Yes, of course my attention was caught by some exhibits. Tacita Dean’s oak, Eric Ravilious, John Nash, the discovery of the odd-sounding Kibbo Kift, and even, momentarily, Ruth Ewan’s ”Back to the Fields”. This was a representation of the French Republican calendar, with its ten-day weeks et al. I was ready to yawn but didn’t. The installation itself – 360 agricultural objects representing a rural alternative to the saints calendar (a day for barley rather than St Barnabas) – was underwhelming until I focussed on two or three objects, moved away from the visual, and thought about the aims behind the restructuring of the calendar: a desire to sweep away all religious references, to rationalise the way time is counted, to focus on the essential rural labour that feeds us all. The fact that the installation had been plagued with fruit flies was ironic: art having no idea of the messier side of nature.

Moore’s sculpture invited touch (I didn’t) and sent me thinking about mushroom clouds and brains (the Mekon) and war (a Spartan helmet).

What remains, however, are Chris Killip’s black-and-white photographs of seacoal gleaners in Northumberland.

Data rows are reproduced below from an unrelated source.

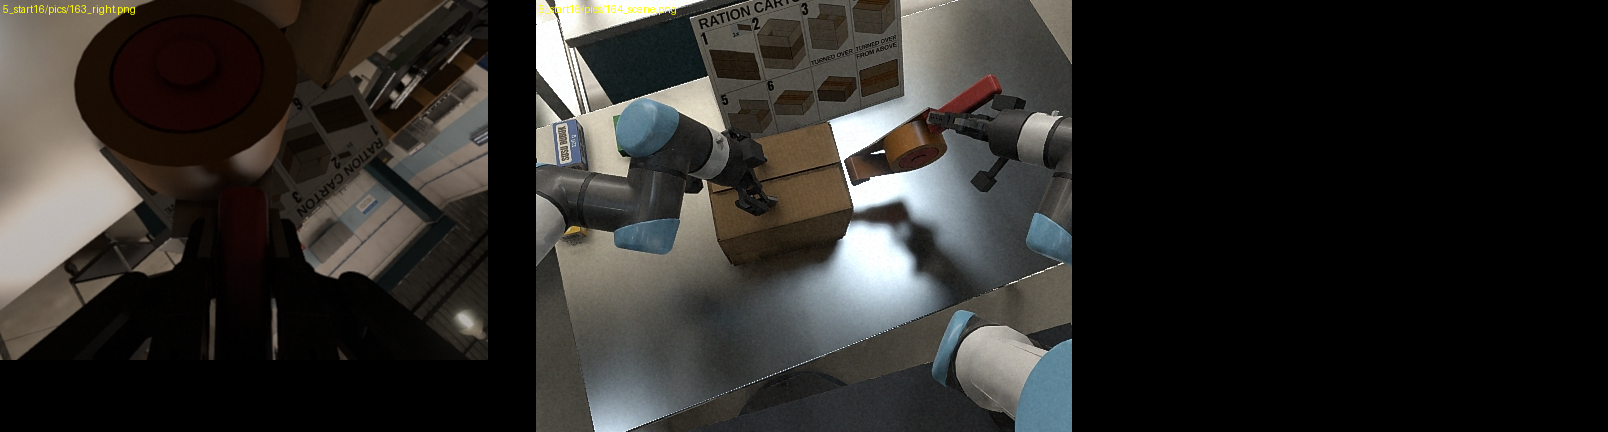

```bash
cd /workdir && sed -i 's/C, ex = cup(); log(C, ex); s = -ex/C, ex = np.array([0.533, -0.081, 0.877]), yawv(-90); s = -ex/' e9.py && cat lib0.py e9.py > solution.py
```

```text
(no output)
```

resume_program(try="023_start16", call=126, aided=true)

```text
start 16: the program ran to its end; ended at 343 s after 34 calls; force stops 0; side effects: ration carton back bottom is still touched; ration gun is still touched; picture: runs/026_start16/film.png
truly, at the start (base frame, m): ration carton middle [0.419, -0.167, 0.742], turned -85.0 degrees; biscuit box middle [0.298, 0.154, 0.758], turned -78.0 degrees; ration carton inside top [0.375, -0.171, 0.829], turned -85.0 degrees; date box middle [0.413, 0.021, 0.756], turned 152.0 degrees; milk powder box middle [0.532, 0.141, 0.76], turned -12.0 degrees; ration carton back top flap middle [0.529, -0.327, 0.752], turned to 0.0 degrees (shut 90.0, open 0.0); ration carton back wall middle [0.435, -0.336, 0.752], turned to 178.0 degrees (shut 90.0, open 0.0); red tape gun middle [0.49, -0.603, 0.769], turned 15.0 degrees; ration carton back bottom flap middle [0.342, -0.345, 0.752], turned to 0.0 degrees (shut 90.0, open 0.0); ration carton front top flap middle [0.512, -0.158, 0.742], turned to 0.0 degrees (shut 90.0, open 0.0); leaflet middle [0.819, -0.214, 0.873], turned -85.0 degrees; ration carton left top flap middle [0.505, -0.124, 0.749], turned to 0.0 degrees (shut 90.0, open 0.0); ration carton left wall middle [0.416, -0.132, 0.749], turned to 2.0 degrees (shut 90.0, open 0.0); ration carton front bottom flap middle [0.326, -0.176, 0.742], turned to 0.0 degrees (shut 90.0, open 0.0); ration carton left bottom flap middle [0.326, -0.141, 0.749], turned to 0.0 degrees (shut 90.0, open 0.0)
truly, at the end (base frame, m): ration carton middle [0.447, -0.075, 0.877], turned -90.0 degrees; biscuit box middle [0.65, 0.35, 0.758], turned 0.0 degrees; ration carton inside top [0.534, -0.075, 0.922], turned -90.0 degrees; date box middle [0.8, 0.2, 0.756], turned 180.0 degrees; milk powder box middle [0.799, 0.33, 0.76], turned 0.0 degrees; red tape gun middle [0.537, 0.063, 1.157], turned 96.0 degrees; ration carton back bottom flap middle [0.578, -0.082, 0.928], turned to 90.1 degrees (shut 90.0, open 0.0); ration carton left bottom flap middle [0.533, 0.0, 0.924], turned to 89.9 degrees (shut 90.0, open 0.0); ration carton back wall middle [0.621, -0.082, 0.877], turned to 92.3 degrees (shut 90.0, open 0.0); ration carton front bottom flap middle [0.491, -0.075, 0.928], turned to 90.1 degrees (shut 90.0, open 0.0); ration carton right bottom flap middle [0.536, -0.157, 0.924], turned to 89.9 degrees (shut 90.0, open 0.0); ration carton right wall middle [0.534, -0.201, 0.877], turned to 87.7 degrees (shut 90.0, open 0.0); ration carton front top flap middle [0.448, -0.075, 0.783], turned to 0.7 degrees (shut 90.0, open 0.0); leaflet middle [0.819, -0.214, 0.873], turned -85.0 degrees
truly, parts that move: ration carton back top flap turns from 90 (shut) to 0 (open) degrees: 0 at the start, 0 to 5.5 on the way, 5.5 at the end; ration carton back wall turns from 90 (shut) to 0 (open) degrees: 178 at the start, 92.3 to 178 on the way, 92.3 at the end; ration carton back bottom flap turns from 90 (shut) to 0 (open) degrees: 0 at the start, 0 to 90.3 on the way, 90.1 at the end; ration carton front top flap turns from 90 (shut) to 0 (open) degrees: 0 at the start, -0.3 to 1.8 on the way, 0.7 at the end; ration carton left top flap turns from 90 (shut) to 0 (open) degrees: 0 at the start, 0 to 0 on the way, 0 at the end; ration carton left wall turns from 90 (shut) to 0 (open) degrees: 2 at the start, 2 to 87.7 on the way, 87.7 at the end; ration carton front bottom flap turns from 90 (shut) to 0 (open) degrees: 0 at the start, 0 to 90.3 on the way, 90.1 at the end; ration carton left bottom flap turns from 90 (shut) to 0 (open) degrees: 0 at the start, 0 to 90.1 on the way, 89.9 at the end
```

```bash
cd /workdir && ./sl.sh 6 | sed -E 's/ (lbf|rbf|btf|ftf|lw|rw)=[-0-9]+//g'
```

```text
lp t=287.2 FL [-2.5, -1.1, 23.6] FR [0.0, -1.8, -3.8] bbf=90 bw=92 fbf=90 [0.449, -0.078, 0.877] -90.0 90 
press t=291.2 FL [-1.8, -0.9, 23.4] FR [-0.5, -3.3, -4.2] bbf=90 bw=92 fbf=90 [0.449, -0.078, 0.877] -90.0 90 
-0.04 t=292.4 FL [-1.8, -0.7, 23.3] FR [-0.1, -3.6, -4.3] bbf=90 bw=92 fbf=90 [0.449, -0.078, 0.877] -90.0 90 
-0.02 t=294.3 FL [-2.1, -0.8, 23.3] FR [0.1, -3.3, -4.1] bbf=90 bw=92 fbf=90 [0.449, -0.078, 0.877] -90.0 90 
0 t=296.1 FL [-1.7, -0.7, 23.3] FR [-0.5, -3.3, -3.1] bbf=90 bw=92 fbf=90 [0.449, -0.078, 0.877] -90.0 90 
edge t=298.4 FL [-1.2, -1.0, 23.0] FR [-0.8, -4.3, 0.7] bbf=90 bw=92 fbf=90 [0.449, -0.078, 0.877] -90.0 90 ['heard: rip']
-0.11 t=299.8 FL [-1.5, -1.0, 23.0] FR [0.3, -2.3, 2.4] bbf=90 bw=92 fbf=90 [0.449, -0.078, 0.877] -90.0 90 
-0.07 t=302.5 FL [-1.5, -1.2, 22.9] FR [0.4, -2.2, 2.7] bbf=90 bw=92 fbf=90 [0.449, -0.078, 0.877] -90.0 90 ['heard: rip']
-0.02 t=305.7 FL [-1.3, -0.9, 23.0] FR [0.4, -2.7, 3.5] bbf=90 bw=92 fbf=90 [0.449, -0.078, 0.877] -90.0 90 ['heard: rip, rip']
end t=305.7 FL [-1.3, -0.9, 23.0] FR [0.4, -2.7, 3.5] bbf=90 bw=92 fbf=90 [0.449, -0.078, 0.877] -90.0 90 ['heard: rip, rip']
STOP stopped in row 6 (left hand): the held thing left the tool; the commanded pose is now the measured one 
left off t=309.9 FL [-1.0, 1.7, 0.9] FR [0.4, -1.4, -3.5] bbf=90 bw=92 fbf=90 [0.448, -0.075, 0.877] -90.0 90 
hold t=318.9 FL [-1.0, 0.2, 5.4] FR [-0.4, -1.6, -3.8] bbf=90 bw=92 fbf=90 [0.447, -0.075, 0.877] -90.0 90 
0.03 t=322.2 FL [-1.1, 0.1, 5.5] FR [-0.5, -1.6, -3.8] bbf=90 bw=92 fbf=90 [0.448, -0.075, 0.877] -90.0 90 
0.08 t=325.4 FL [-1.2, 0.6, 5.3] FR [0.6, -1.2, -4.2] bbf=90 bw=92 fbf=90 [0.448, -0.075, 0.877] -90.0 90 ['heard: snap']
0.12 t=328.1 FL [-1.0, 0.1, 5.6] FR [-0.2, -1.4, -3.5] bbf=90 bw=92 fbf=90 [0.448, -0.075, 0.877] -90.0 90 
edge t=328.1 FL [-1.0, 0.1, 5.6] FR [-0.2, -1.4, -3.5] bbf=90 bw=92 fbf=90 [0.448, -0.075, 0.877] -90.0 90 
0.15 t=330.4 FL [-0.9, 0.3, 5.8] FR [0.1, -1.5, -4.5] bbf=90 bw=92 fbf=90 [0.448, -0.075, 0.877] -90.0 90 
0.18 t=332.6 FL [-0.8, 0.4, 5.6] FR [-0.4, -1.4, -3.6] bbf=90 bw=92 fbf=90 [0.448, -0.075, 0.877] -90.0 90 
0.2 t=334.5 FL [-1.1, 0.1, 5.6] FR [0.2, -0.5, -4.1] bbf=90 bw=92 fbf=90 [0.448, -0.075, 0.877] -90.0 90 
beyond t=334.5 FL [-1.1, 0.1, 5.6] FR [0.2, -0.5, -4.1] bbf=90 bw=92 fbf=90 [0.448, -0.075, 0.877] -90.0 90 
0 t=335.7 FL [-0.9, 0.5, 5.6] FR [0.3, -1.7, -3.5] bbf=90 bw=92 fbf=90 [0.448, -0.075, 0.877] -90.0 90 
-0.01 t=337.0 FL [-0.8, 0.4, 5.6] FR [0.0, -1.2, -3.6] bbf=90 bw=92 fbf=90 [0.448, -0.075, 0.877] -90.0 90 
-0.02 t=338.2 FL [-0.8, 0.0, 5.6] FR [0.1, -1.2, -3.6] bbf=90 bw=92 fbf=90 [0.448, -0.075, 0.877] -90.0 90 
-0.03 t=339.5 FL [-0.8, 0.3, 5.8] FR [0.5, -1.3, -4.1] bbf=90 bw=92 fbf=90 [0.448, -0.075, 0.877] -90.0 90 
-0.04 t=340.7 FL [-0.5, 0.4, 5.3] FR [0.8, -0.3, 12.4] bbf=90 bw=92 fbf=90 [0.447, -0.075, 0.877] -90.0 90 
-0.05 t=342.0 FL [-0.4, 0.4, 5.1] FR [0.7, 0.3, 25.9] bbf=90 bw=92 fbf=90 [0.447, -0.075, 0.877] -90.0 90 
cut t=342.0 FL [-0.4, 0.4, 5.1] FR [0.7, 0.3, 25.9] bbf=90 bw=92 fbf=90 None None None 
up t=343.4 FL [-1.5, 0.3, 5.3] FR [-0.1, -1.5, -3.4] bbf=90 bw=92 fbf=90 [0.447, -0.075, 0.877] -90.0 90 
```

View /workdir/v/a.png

Magnificent and bleak, they captured perfectly what the rest of the exhibits had overlooked: the rawness of the natural world and how being a part of it is discomforting as well as elemental.

Liverpool

Liverpool: you can see why it’s lost its UNESCO world heritage status

To Liverpool in the rain to visit the Walker again and to see the Don McCullin exhibition at the Tate. I had actually seen most of the photographs before in Manchester, so I skipped most of the war reporting. McCullin prints his own B&W photos, so there was an element of (perfectly acceptable) artifice in his later landscapes: the dazzling reflections and the very black shadows. The reportage photos were mesmerising, mixing the human with the humorous and the horrible. The photo from a Finsbury Park café brought to mind Dix’s portrait of a hostile-looking boy.